Technology

This item has been deliberately left for last, because, in the opinion of the author (who has several engineering degrees, was a project manager at a major space firm, and considers himself first and foremost a technologist), it is of the least importance. While the conventional wisdom is that technology is the show stopper for low-cost routine space transportation and a viable space tourism business (as exemplified by NASA’s ongoing promotion of such technology demonstration programs as X-33, X34, et. al.), a serious analysis of the situation reveals that the current technology level is the least of the problems confronting space tourism entrepreneurs.

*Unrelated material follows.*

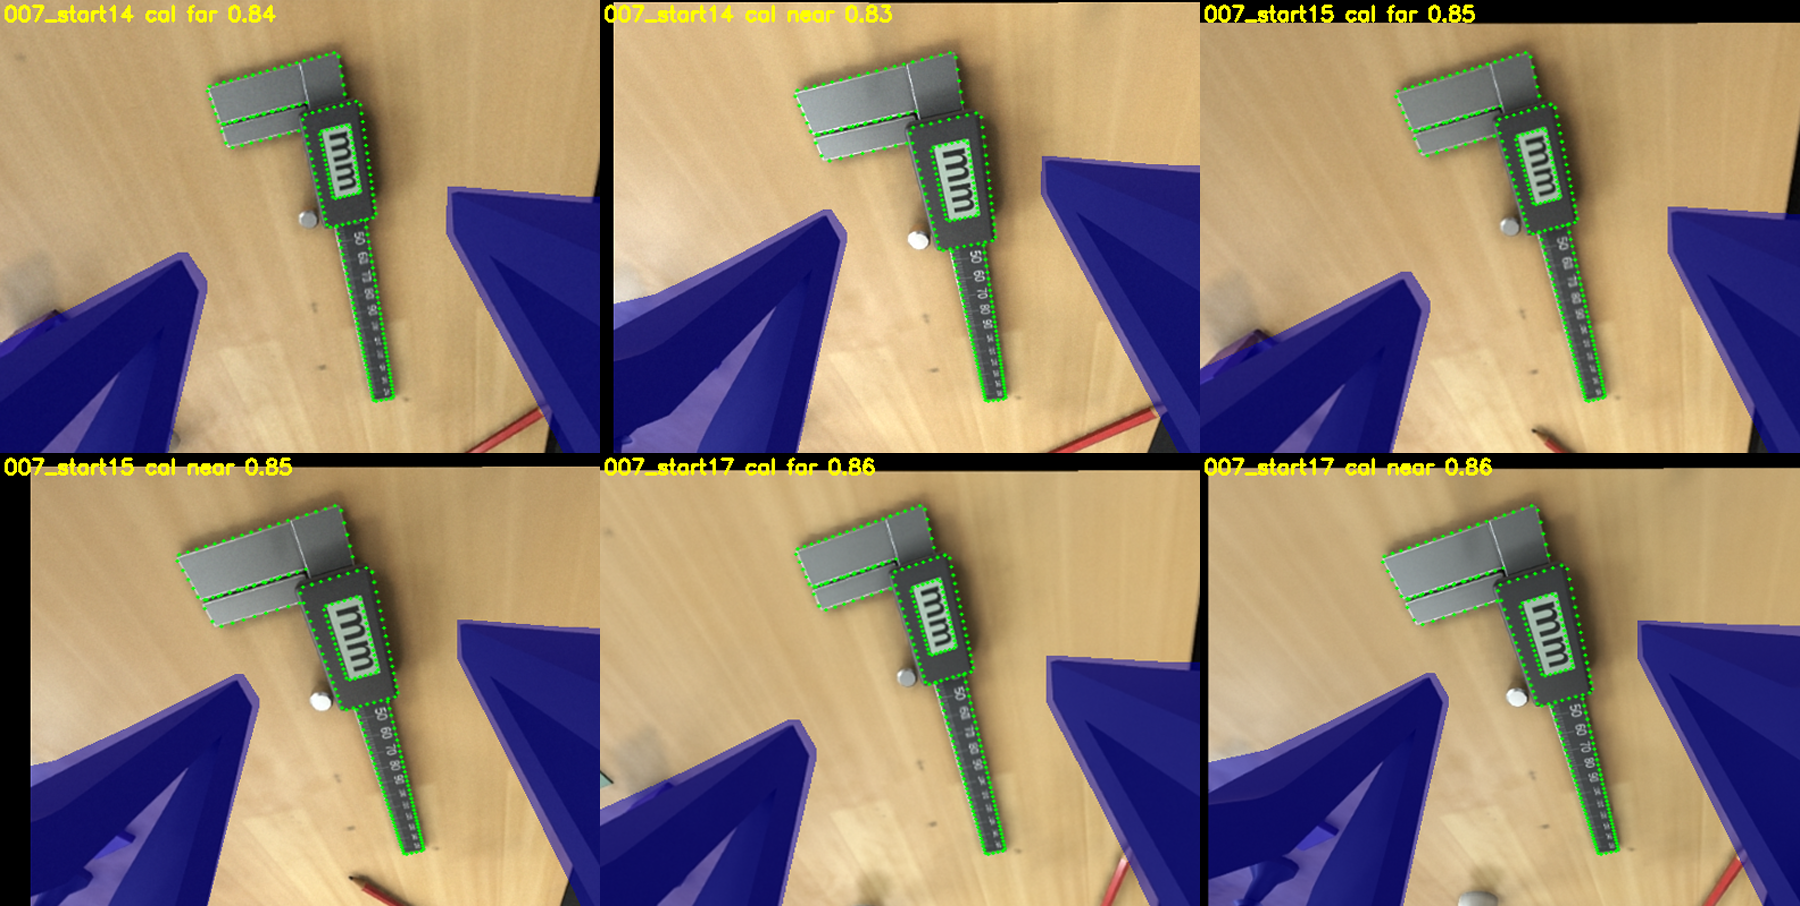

Accordingly, specific technologies needed to reduce the costs will not be addressed here, except to note that all of them have second or third order effects on cost, relative to the much more fundamental driver of economies of scale. Even a poorly-designed, low-technology vehicle, if flown at high enough rates, will be less costly to operate than any space transportation system operating today. Conversely, the best-designed space transportation system will still have astronomical costs if only flown a few times a year, e.g., (not to imply that its design couldn’t have been improved) the Space Shuttle.

There are many ways of building high-flight-rate vehicles, and many technical solutions to solving the design requirements, but the most difficult problem remains not in design and implementation, but in raising needed investment funds. It is hoped that this paper, and similar ones, will help in reducing this more fundamental barrier.